11. X-ray binaries Such systems often emit strongly in the X-ray part of the spectrum. In binary systems the masses can be determined by Kepler’s Laws. If the mass exceeds 3 solar masses, then a black hole is likely to be present as that is too massive to be a neutron star. An example is the famous system Cygnus X-1.

12. Galactic nuclei It is thought that supermassive black holes reside at the centre of some, or maybe even all, galaxies.
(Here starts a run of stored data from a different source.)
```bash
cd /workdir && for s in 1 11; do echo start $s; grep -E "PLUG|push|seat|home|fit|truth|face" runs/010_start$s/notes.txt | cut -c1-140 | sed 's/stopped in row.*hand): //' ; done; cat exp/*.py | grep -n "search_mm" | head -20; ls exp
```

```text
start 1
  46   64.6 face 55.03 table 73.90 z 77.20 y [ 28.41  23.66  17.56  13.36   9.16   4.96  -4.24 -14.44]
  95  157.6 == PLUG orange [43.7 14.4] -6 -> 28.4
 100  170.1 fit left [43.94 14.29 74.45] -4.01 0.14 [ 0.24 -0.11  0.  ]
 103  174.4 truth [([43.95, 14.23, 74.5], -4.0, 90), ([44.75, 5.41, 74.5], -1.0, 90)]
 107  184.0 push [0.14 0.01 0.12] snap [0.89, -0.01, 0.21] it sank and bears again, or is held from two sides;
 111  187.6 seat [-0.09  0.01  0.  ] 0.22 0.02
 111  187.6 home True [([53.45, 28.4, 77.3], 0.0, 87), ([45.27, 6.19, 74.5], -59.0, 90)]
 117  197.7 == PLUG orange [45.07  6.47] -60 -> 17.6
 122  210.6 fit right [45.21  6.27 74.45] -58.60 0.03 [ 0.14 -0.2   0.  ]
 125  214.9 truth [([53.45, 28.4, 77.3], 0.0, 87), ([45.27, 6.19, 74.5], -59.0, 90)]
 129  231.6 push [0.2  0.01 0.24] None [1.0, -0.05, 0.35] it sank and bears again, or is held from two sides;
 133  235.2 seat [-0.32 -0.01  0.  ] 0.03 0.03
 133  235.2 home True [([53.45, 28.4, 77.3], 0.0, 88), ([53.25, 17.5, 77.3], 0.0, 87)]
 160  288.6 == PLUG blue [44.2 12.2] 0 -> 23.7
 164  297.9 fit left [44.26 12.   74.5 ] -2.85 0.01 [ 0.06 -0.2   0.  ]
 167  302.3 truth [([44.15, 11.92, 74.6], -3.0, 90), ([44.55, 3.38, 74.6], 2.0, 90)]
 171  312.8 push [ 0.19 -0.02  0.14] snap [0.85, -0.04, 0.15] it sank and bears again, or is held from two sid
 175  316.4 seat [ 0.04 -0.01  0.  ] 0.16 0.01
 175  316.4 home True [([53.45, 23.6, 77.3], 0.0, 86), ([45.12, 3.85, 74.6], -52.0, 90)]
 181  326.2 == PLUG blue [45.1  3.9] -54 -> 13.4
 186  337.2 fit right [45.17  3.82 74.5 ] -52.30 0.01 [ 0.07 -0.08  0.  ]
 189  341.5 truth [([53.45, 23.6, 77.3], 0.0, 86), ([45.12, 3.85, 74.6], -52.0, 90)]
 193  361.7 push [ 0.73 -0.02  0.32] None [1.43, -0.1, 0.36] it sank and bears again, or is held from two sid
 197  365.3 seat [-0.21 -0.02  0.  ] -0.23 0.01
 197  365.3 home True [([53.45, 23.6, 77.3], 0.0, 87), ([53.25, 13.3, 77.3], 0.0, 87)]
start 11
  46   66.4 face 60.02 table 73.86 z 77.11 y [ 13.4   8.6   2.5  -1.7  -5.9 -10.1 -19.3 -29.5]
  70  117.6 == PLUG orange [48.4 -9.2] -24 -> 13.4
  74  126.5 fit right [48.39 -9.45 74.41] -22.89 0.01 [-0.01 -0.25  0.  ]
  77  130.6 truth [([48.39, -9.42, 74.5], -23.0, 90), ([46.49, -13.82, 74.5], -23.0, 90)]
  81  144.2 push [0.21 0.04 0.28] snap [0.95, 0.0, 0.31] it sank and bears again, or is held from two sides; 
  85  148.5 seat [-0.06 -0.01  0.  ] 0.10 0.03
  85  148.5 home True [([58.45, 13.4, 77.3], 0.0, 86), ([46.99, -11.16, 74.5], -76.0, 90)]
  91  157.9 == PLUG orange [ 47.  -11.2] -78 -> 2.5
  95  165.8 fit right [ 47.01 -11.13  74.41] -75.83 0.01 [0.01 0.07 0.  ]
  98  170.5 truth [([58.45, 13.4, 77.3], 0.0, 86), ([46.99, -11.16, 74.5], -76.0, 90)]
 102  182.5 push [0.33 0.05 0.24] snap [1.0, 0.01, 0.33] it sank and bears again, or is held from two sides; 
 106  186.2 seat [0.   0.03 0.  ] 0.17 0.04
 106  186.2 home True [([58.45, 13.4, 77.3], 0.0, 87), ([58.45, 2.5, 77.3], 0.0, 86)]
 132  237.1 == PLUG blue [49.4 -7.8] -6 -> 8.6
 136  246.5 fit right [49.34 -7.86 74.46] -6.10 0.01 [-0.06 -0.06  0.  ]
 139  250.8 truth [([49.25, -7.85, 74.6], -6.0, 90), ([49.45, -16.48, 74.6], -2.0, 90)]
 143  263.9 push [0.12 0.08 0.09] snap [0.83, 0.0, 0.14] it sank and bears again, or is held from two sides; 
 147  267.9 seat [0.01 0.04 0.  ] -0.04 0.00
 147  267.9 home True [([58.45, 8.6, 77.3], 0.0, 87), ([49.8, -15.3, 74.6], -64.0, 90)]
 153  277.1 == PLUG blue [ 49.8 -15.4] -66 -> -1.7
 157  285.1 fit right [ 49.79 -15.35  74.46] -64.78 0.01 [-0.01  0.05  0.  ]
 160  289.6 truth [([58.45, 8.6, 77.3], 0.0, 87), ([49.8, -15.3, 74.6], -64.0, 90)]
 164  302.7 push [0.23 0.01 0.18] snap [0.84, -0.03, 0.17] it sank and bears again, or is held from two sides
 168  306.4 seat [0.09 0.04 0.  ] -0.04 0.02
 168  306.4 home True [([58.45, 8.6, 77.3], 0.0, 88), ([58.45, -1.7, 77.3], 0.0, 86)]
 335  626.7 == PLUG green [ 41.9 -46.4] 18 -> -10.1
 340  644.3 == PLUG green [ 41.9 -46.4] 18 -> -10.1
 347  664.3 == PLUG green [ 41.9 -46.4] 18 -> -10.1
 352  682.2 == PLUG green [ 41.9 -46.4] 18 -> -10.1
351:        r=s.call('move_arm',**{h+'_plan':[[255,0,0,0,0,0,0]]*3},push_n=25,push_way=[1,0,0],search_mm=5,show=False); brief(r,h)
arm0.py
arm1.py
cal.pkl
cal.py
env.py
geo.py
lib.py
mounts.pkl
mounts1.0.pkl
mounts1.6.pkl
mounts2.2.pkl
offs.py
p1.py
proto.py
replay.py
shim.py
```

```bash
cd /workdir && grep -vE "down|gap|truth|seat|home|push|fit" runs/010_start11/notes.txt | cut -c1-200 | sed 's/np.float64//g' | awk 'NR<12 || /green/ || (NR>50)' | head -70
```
Mainly they give away their presence because the stars near the centre have extraordinarily rapid orbits, indicating an intense concentration of mass.

13. Active Galactic nuclei In some galaxies the central black hole gives away its presence more dramatically, by intense radiation from a disk of material being consumed by the central black hole. These are known as Active Galactic Nuclei (AGN). The Circinus galaxy

14. AGN are often best seen in X-rays. This is the centre of our galaxy. The supermassive black hole candidate Sagittarius A* is indicated by the arrow. Chandra satellite image

15. Not all galaxies have bright AGN emission, and it is not easy to tell by looking in the optical which ones do.

16. Recent news: stellar orbits around the central black hole This movie shows the motions of stars in the vicinity of the galactic centre.

17. Recent news: stellar orbits around the central black hole This movie shows the motions of stars in the vicinity of the galactic centre. The closest approach was about seventeen light hours – about three times the size of the solar system. From the orbit, the central black hole is found to have a mass of 2.6 million times the Sun.

18. Quasars Quasars (short for quasi-stellar object) are the brightest known objects in the Universe, and are seen at the greatest distances. They were discovered by Maarten Schmidt in 1963. They are thought to be extremely powerful AGN, housed mostly in the first generation of large galaxies. They are probably bright because there is lots of material to `eat’ at that early stage.

19. Quasars Quasars exhibit variation on timescales of days, which implies a maximum size of light days. Given their prodigious energy emission, they probably need to contain black holes with masses up to ten billion solar masses. Because they are highly visible, they may prove an extremely useful probe of the young Universe. X-ray image

20. The course quiz! • Takes place during the class on Friday 2nd December. It will start promptly at 9am. If you arrive late you lose that time. • There will be 40 multiple choice questions and you will have 40 minutes to complete them. • The quiz contributes 60% of the total assessment for this course. • The material covered will be up to and including the lecture on Monday 28th. The material in example sheets is also part of the syllabus. NB: Tomorrow’s lecture is cancelled and will take place on Monday instead in the usual slot.